2.11. The Company represents and warrants that all of its directors,
officers, employees, investment advisers, and other individuals/entities
dealing with the money and/or securities of the Trust are covered by a
blanket fidelity bond or similar coverage for the benefit of the Trust, and
that said bond is issued by a reputable bonding company, includes coverage
for larceny and embezzlement, and is in an amount not less than $5 million.

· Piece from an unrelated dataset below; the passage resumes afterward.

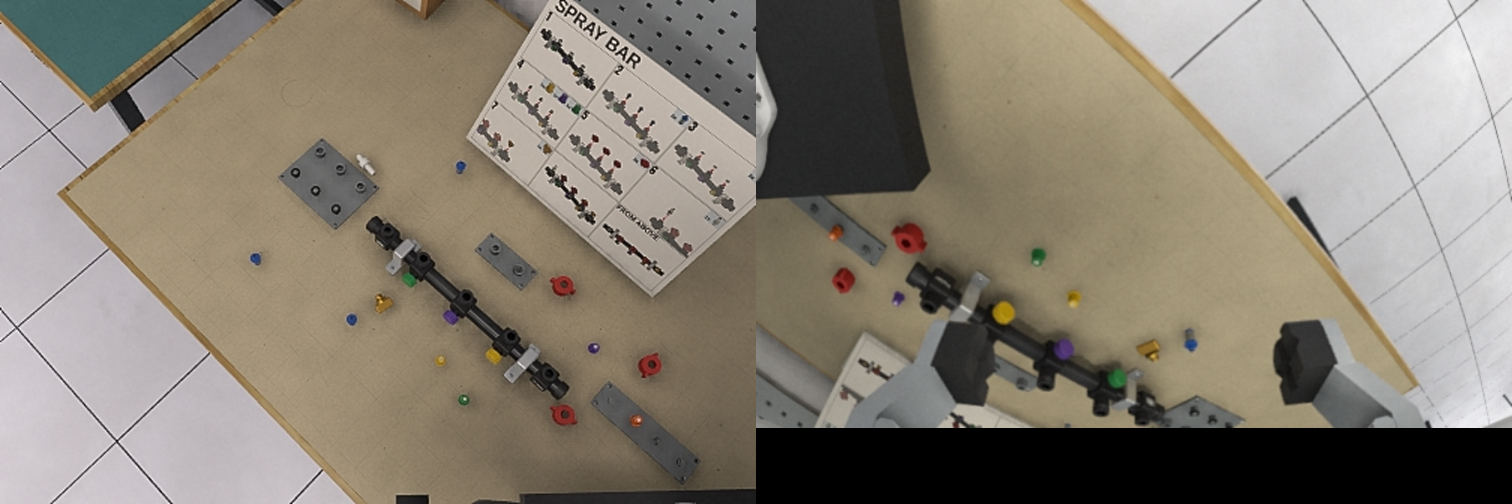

The Company agrees to make all reasonable efforts to see that this bond or
another bond containing these provisions is always in effect, and agrees to
notify the Trust and the Distributor in the event that such coverage no
longer applies.
2.12. Provided it is consistent with their fiduciaries duties, the
Company and its agents will not in any way recommend any proposal in
opposition to, or oppose or interfere with, any proposal submitted by the
Fund at a meeting of owners of Contracts or shareholders of the Fund, and
will in no way recommend any proposal in opposition to, or oppose or
interfere with, the solicitation of proxies by the Fund of shares held by
Contract owners, without the prior written consent of the Fund.
2.13. Each party hereto shall cooperate with each other party and all
appropriate governmental authorities having jurisdiction (including, without
limitation, the SEC, the NASD, and state insurance regulators) and shall
permit such authorities reasonable access to its books and records in
connection with any investigation or inquiry relating to this Agreement or
the transactions contemplated hereby.
ARTICLE III. Prospectuses and Proxy Statements; Voting
3.1. The Distributor shall provide the Company with as many printed
copies of the Trust's current prospectus and Statement of Additional
Information (describing only the designated Funds listed on Schedule A) or,
to the extent existing, the Trust's profiles as the Company may reasonably
request. If requested by the Company in lieu thereof, the Trust shall
provide camera-ready film or an electronic file in a format acceptable to the
Company containing the Trust's prospectus and Statement of Additional
Information, and such other assistance as is reasonably necessary in order
for the Company once each year (or more frequently if the prospectus and/or
Statement of Additional Information for the Trust is amended during the year)
to have the prospectus for the Contracts and the Trust's prospectus printed
together in one document, and to have the Statement of Additional Information
for the Trust and the Statement of Additional Information for the Contracts
printed together in one document. Alternatively, the Company may print the
Trust's prospectus and/or its Statement of Additional Information in
combination with other fund companies' prospectuses and statements of
additional information. In such event, the Trust shall bear its pro rata
share of printing expenses based on the number of combined printed pages.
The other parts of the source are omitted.